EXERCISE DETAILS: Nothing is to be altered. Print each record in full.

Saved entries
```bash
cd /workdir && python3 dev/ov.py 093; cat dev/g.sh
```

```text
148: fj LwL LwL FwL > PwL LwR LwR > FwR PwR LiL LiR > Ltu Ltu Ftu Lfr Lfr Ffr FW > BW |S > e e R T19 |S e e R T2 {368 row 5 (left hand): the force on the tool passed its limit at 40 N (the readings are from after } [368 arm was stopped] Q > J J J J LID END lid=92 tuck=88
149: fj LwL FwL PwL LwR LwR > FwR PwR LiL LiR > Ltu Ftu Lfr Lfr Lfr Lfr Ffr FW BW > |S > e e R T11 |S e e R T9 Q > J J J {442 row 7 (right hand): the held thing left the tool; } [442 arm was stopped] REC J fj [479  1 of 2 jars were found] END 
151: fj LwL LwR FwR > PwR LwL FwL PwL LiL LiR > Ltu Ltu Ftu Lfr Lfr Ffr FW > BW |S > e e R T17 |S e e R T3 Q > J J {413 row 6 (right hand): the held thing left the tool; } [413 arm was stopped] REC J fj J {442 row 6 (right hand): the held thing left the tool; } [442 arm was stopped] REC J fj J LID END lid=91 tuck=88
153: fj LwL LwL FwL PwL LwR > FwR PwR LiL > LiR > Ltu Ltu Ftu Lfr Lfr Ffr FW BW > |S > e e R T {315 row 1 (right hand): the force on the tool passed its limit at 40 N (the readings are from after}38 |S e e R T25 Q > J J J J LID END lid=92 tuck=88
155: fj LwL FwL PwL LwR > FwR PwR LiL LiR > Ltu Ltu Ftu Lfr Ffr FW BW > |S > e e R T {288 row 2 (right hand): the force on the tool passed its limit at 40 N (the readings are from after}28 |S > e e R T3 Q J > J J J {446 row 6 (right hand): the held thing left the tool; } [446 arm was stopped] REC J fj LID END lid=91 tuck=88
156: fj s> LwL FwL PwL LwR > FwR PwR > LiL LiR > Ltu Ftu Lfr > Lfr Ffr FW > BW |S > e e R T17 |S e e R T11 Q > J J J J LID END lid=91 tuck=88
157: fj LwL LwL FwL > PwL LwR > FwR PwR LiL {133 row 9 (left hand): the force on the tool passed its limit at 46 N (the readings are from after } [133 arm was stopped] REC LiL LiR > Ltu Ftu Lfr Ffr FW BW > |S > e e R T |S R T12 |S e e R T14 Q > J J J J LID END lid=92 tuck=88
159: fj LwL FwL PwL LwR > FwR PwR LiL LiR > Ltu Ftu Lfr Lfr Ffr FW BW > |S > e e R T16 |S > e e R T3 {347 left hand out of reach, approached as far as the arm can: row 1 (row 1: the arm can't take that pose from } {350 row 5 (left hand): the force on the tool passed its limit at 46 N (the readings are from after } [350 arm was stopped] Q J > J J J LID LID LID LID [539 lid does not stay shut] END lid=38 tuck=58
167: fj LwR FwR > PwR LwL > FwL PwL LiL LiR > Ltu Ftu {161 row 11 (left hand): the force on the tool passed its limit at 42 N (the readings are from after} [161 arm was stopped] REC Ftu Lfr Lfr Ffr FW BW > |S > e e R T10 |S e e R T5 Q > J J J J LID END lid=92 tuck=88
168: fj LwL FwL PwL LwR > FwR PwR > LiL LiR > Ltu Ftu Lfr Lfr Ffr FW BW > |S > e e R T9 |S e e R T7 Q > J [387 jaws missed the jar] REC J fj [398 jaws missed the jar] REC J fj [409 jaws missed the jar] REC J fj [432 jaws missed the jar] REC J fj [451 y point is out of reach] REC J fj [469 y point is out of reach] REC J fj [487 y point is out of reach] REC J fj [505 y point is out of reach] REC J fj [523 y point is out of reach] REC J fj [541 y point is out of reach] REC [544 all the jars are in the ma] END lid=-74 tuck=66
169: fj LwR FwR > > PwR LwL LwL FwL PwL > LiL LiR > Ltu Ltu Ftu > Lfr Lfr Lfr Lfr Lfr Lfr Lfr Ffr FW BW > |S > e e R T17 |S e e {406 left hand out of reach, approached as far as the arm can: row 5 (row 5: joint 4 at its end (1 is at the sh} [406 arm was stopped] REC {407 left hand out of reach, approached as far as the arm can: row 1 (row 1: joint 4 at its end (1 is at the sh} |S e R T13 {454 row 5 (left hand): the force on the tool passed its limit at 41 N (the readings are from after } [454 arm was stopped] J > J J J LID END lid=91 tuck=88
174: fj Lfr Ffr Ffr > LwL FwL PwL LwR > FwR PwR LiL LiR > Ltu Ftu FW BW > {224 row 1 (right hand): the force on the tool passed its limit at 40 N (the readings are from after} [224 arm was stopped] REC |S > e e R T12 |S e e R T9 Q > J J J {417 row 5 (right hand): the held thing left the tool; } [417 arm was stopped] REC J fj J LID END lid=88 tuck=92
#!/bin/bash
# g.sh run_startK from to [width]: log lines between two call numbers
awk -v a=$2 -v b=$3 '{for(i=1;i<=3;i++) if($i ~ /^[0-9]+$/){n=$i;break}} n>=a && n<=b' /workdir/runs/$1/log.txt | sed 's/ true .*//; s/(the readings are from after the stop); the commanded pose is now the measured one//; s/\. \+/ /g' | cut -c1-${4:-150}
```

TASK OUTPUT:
```bash
cd /workdir && python3 dev/ov.py 093; cat dev/g.sh
```

```text
148: fj LwL LwL FwL > PwL LwR LwR > FwR PwR LiL LiR > Ltu Ltu Ftu Lfr Lfr Ffr FW > BW |S > e e R T19 |S e e R T2 {368 row 5 (left hand): the force on the tool passed its limit at 40 N (the readings are from after } [368 arm was stopped] Q > J J J J LID END lid=92 tuck=88
149: fj LwL FwL PwL LwR LwR > FwR PwR LiL LiR > Ltu Ftu Lfr Lfr Lfr Lfr Ffr FW BW > |S > e e R T11 |S e e R T9 Q > J J J {442 row 7 (right hand): the held thing left the tool; } [442 arm was stopped] REC J fj [479  1 of 2 jars were found] END 
151: fj LwL LwR FwR > PwR LwL FwL PwL LiL LiR > Ltu Ltu Ftu Lfr Lfr Ffr FW > BW |S > e e R T17 |S e e R T3 Q > J J {413 row 6 (right hand): the held thing left the tool; } [413 arm was stopped] REC J fj J {442 row 6 (right hand): the held thing left the tool; } [442 arm was stopped] REC J fj J LID END lid=91 tuck=88
153: fj LwL LwL FwL PwL LwR > FwR PwR LiL > LiR > Ltu Ltu Ftu Lfr Lfr Ffr FW BW > |S > e e R T {315 row 1 (right hand): the force on the tool passed its limit at 40 N (the readings are from after}38 |S e e R T25 Q > J J J J LID END lid=92 tuck=88
155: fj LwL FwL PwL LwR > FwR PwR LiL LiR > Ltu Ltu Ftu Lfr Ffr FW BW > |S > e e R T {288 row 2 (right hand): the force on the tool passed its limit at 40 N (the readings are from after}28 |S > e e R T3 Q J > J J J {446 row 6 (right hand): the held thing left the tool; } [446 arm was stopped] REC J fj LID END lid=91 tuck=88
156: fj s> LwL FwL PwL LwR > FwR PwR > LiL LiR > Ltu Ftu Lfr > Lfr Ffr FW > BW |S > e e R T17 |S e e R T11 Q > J J J J LID END lid=91 tuck=88
157: fj LwL LwL FwL > PwL LwR > FwR PwR LiL {133 row 9 (left hand): the force on the tool passed its limit at 46 N (the readings are from after } [133 arm was stopped] REC LiL LiR > Ltu Ftu Lfr Ffr FW BW > |S > e e R T |S R T12 |S e e R T14 Q > J J J J LID END lid=92 tuck=88
159: fj LwL FwL PwL LwR > FwR PwR LiL LiR > Ltu Ftu Lfr Lfr Ffr FW BW > |S > e e R T16 |S > e e R T3 {347 left hand out of reach, approached as far as the arm can: row 1 (row 1: the arm can't take that pose from } {350 row 5 (left hand): the force on the tool passed its limit at 46 N (the readings are from after } [350 arm was stopped] Q J > J J J LID LID LID LID [539 lid does not stay shut] END lid=38 tuck=58
167: fj LwR FwR > PwR LwL > FwL PwL LiL LiR > Ltu Ftu {161 row 11 (left hand): the force on the tool passed its limit at 42 N (the readings are from after} [161 arm was stopped] REC Ftu Lfr Lfr Ffr FW BW > |S > e e R T10 |S e e R T5 Q > J J J J LID END lid=92 tuck=88
168: fj LwL FwL PwL LwR > FwR PwR > LiL LiR > Ltu Ftu Lfr Lfr Ffr FW BW > |S > e e R T9 |S e e R T7 Q > J [387 jaws missed the jar] REC J fj [398 jaws missed the jar] REC J fj [409 jaws missed the jar] REC J fj [432 jaws missed the jar] REC J fj [451 y point is out of reach] REC J fj [469 y point is out of reach] REC J fj [487 y point is out of reach] REC J fj [505 y point is out of reach] REC J fj [523 y point is out of reach] REC J fj [541 y point is out of reach] REC [544 all the jars are in the ma] END lid=-74 tuck=66
169: fj LwR FwR > > PwR LwL LwL FwL PwL > LiL LiR > Ltu Ltu Ftu > Lfr Lfr Lfr Lfr Lfr Lfr Lfr Ffr FW BW > |S > e e R T17 |S e e {406 left hand out of reach, approached as far as the arm can: row 5 (row 5: joint 4 at its end (1 is at the sh} [406 arm was stopped] REC {407 left hand out of reach, approached as far as the arm can: row 1 (row 1: joint 4 at its end (1 is at the sh} |S e R T13 {454 row 5 (left hand): the force on the tool passed its limit at 41 N (the readings are from after } [454 arm was stopped] J > J J J LID END lid=91 tuck=88
174: fj Lfr Ffr Ffr > LwL FwL PwL LwR > FwR PwR LiL LiR > Ltu Ftu FW BW > {224 row 1 (right hand): the force on the tool passed its limit at 40 N (the readings are from after} [224 arm was stopped] REC |S > e e R T12 |S e e R T9 Q > J J J {417 row 5 (right hand): the held thing left the tool; } [417 arm was stopped] REC J fj J LID END lid=88 tuck=92
#!/bin/bash
# g.sh run_startK from to [width]: log lines between two call numbers
awk -v a=$2 -v b=$3 '{for(i=1;i<=3;i++) if($i ~ /^[0-9]+$/){n=$i;break}} n>=a && n<=b' /workdir/runs/$1/log.txt | sed 's/ true .*//; s/(the readings are from after the stop); the commanded pose is now the measured one//; s/\. \+/ /g' | cut -c1-${4:-150}
```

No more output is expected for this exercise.